For support, he pointed to the agreement the Alliance for a Healthier Generation brokered with the American Beverage Association – to very different groups, with different individual goals – to reduce sugar consumption from drinks served in schools.
The arrangement resulted in a 90% reduction in calories from drinks in schools in part because it respected the individual needs of each partner.
“I never ask anybody to lose money, I say, because it’s not sustainable. I said, ‘Can you find a way to make money in a different way?’ And they did.

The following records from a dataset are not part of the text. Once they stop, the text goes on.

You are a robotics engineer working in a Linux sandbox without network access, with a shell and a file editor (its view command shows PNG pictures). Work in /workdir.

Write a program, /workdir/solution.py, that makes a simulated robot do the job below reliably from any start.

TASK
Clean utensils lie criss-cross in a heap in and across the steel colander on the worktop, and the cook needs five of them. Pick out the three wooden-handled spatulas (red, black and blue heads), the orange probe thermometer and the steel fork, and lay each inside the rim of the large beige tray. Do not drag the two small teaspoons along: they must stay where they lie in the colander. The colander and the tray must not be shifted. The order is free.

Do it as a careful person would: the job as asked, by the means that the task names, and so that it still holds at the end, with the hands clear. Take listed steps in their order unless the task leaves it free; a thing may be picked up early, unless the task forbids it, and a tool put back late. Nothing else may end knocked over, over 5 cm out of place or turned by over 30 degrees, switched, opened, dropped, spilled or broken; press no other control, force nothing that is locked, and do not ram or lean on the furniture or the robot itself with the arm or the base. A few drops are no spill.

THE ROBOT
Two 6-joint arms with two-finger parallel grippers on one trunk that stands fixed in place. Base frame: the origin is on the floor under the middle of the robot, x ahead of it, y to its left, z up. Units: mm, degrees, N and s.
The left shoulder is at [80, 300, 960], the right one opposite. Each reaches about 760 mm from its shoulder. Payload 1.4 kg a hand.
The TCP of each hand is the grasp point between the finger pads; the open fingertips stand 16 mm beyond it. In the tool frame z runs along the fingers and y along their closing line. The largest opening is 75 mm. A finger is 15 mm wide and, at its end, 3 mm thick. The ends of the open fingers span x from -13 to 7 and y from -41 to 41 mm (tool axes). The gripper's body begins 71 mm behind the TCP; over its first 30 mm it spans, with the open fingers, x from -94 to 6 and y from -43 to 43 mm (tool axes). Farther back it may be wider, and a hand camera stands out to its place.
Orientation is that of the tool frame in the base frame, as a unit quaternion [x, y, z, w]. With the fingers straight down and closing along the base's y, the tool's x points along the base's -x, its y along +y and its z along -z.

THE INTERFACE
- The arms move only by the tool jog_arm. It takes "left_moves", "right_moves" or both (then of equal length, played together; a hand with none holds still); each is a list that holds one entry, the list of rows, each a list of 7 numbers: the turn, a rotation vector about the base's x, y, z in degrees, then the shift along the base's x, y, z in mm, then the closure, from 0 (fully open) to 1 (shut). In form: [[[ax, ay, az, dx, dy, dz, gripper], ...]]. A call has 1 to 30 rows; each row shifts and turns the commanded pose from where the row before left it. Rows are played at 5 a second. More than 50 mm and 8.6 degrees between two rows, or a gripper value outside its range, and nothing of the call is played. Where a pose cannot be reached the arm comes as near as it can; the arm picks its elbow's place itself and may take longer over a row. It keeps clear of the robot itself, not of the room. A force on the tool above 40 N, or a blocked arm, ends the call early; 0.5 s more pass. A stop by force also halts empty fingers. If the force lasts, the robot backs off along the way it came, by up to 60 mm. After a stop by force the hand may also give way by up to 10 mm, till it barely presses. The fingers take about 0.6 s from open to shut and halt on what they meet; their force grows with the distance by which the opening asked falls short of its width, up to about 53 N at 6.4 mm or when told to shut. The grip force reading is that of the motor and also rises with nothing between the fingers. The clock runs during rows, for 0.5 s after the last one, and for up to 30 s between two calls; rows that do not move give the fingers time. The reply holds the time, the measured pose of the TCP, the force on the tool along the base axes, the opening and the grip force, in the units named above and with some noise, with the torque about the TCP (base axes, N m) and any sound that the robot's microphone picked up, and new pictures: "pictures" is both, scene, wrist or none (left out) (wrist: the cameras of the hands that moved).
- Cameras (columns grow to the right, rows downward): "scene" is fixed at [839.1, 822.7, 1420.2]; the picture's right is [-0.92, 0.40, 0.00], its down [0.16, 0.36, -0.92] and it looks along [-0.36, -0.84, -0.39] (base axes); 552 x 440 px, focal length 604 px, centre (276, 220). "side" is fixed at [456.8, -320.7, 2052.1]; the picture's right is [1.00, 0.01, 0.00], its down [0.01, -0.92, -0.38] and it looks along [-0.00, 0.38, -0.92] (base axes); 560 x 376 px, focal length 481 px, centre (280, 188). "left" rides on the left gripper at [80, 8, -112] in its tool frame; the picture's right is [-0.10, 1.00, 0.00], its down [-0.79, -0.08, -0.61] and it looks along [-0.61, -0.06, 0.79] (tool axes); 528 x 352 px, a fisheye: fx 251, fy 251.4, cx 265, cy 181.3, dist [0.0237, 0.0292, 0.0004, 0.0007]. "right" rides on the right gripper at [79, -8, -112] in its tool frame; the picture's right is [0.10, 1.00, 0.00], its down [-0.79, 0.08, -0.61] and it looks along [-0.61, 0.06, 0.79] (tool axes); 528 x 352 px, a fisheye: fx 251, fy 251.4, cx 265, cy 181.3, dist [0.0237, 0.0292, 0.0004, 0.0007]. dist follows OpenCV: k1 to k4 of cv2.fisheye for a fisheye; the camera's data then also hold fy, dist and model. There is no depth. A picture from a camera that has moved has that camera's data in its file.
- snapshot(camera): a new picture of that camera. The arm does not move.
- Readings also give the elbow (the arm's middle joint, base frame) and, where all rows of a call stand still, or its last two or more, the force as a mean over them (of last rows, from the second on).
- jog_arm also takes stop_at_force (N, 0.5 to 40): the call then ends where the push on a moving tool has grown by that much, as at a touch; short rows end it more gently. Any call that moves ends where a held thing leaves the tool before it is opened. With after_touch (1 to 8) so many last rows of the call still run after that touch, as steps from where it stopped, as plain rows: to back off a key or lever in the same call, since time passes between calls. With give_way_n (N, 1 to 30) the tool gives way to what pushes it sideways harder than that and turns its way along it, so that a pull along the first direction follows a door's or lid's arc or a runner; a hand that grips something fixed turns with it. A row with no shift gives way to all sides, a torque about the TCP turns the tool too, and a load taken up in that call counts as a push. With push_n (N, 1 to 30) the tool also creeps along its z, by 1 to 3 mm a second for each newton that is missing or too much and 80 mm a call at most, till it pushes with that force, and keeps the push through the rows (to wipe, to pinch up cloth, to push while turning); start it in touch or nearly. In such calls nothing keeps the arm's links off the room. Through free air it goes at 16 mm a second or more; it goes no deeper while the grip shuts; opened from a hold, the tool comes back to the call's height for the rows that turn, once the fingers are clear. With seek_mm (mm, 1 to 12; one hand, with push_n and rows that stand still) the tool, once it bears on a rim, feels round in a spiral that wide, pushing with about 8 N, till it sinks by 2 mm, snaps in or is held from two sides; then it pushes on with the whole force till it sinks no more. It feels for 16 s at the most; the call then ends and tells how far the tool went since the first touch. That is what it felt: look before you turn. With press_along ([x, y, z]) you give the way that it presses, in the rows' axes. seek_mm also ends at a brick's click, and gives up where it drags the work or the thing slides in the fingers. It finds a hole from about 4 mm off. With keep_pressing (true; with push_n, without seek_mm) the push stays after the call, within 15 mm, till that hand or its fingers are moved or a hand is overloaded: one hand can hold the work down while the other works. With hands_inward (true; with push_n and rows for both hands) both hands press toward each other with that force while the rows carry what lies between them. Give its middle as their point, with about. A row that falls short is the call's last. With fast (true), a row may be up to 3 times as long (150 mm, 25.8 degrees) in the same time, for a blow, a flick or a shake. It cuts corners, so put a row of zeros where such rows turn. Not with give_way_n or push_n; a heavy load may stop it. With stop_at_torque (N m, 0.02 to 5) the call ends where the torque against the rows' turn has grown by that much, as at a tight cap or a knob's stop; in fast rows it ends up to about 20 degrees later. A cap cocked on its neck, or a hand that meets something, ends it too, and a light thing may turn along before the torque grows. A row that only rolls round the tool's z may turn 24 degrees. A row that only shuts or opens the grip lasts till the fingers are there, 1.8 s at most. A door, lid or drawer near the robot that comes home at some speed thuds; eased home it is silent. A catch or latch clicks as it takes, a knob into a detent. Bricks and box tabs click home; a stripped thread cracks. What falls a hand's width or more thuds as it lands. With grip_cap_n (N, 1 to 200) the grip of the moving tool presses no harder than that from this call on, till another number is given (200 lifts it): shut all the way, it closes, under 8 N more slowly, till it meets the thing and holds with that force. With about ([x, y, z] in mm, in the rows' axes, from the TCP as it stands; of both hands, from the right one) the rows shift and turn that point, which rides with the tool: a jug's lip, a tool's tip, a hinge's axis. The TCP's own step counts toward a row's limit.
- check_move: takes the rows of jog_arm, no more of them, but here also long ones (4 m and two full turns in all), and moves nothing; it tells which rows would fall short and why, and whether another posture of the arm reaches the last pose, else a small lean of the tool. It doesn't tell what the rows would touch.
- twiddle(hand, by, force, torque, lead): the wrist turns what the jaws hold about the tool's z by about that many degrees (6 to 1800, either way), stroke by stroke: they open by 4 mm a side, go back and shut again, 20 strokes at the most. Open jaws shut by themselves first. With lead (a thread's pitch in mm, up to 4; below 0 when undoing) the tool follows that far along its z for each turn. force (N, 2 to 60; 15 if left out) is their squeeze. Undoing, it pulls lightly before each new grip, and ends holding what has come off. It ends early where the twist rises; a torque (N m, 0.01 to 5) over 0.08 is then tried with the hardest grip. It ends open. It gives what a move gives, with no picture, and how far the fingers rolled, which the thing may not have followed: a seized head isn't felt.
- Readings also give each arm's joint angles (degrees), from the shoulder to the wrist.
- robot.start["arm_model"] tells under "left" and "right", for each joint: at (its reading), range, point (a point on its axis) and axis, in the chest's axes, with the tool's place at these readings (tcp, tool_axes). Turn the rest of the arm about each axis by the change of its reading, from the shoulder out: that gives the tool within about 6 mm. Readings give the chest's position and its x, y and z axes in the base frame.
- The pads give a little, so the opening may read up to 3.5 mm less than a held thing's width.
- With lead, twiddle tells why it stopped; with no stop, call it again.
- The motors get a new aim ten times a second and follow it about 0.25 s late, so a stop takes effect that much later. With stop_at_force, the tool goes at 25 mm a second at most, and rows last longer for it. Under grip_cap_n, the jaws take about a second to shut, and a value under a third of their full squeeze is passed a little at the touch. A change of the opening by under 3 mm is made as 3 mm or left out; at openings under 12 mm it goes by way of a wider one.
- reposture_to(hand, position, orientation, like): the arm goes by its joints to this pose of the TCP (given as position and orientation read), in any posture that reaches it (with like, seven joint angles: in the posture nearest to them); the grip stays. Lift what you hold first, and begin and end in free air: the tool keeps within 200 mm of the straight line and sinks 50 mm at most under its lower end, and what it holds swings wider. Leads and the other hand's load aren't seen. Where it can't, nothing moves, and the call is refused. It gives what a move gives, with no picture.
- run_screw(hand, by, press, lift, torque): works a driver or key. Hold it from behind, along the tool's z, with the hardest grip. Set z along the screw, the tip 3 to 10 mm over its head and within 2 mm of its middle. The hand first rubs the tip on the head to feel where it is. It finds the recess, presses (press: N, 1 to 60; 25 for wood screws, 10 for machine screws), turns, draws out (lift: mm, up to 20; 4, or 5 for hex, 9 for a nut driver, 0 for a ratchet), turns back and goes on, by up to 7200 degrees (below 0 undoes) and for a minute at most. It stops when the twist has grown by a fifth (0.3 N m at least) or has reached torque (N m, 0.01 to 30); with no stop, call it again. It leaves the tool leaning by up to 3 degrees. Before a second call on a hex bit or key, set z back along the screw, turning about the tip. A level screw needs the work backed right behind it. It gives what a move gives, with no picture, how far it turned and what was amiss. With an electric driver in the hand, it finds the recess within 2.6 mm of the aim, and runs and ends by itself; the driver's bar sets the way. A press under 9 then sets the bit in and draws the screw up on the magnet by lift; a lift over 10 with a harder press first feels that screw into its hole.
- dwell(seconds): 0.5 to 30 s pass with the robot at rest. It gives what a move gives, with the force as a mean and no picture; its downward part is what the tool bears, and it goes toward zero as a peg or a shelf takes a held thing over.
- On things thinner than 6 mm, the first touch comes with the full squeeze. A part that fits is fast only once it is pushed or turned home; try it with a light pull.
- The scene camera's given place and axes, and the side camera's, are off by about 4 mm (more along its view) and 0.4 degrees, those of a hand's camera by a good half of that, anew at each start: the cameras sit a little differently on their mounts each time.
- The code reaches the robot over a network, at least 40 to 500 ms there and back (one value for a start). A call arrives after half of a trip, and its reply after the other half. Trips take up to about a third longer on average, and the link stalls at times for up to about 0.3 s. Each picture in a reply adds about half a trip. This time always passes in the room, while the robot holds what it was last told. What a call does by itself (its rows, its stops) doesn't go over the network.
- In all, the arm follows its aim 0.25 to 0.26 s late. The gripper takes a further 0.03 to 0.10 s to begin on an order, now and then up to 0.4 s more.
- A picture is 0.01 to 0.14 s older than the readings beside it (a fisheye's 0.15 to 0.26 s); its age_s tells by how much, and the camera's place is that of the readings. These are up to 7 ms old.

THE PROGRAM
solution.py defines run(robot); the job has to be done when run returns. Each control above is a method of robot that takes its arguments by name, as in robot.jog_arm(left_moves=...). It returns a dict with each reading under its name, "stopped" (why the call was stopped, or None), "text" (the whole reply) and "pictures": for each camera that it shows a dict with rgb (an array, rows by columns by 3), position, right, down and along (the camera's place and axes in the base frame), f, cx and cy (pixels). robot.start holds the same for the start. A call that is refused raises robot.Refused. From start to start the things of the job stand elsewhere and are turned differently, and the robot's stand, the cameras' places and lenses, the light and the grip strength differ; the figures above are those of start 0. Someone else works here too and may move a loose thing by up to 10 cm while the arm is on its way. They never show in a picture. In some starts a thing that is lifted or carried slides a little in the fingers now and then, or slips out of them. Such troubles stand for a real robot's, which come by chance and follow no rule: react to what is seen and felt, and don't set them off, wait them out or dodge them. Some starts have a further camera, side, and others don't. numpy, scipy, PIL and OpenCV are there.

They basically got all the full-sugar drinks out of the schools and went to fruit-flavored waters and smaller portions of milk, smaller portions of juice,” Clinton said.
He also lauded Former First Lady Michelle Obama’s Let’s Move campaign, the Partnership for a Healthier America and all the companies that have made commitments to PHA for similarly working together to achieve a common goal of reducing childhood obesity.
And while he celebrated the successes these partnerships have reached so far, he asked companies and public health advocates at the Summit to take the next step.
“We can do this in a big way,” he said, noting, for example, “we are now working with the beverage industry to reduce total consumption of calories from beverages nationally by people of all ages everywhere by 20% by 2025.”
He also took a step back from the food, beverage and public health arena to note that legislators in Washington could also learn from this approach.
He explained: “When Michelle Obama asked our foundation to help with what she was doing, and I realized they were calling the campaign ‘Let’s Move’ – not ‘Move Away,’ ‘Let’s Move’ – I thought, maybe we should make that the national motto and put in on the Capitol and the White House: Do something. Do it.”
And while Clinton noted he could “make 50 jokes out this,” he said he wouldn’t because he didn’t want attendees to lose sight of the true message “that inclusion, diversity and creative cooperation lead to better results.”